According to the suggested guidelines for future investigation and improvements in the quality of PCL reconstruction studies described by Watsend et al,33 our study has some limitations. First, our study is primarily a cohort analysis and not a randomized clinical trial, but it was a prospective, consecutive follow-up of patients. Second, patients were not assessed using stress radiography or magnetic resonance imaging. Six of the other 8 study requirements consisting of a detailed rehabilitation protocol, both clinical and functional assessment and follow-up more than 24 months, outcome assessment by a truly independent investigator, patient inclusion and exclusion, validated outcome measures, and no commercial interest or funding were all met. Third, comparing isolated PCL with combined PCL reconstruction might be biased due to greater complexity of the surgical procedure in multiligament-injured knees and the severity of trauma with a potentially greater degree of combined soft tissue damage (muscle, nerve, and vascular). Fourth, the procedures were performed by several surgeons, and therefore, results might vary compared with a single-surgeon case series. Fifth, the conclusion of this study, especially the results of the objective measures, might be underpowered since only 56% of patients were available for the final clinical follow-up. Sixth, the comparisons between the Schenck classification groups might be influenced by the low patient numbers, especially in KD II and KD IV. Seventh, the preoperative examination and the 1-year follow-up were performed by the surgeon, whereas the final follow-up examinations were performed by 2 physiotherapists at the clinic.
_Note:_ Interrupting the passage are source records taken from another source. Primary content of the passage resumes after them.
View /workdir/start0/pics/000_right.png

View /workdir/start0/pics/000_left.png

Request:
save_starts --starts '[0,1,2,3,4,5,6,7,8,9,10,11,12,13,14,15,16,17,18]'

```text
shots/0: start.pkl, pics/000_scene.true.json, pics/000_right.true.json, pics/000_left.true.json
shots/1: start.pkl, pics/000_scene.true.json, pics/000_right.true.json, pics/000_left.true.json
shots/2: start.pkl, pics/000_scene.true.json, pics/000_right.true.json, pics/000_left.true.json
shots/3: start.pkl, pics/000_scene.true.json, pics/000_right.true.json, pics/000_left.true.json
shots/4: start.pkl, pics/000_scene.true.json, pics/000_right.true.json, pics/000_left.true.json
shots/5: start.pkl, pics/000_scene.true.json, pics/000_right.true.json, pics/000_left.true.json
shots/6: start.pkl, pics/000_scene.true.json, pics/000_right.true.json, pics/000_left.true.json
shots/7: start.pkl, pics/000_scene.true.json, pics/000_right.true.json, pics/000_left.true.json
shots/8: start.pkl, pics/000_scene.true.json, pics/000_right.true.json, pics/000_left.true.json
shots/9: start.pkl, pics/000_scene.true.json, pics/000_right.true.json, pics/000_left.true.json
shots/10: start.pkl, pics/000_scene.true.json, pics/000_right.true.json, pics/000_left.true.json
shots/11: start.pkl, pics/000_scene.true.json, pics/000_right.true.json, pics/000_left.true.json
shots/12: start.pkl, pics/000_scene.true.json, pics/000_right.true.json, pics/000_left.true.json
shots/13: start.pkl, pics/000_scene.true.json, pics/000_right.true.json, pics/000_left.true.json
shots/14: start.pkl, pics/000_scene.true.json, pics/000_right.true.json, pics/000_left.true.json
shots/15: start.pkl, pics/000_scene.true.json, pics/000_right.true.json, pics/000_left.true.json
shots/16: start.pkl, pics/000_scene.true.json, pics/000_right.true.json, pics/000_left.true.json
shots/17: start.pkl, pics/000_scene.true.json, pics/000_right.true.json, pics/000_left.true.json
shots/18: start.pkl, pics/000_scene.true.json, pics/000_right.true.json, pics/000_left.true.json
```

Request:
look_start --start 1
This may create interobserver variability.
Our hypothesis that patients with isolated PCL injuries have superior postoperative outcome scores and less side-to-side difference in knee laxity after PCL reconstruction than in patients with combined PCL injury in a multiligament-injured knee in this population was not confirmed. When comparing the 2 groups, inferior outcomes were found in the combined PCL group at 1-year follow-up but no differences were found between groups at final follow-up. Female patients had inferior subjective outcomes at 1-year follow-up, and no differences between the sexes were found at final follow-up. No differences were observed when investigating the influence of graft choice (allograft vs autograft), PCL reconstruction technique (single- vs double-bundle), and knee dislocation type. The overall revision rate in this study was 5.2%.
The authors acknowledge the surgical assistance of Svend Erik Christiansen, MD; Bent Lund, MD; Bent Wulff Jakobsen, MD; and Peter Faunø, MD, and Mads Uldum Roesgaard, PT for his participation in the late follow-up examinations.
The authors decalered that they have no conflicts of interest in the authorship and publication of this contribution.
Ethical approval was not sought for the present study.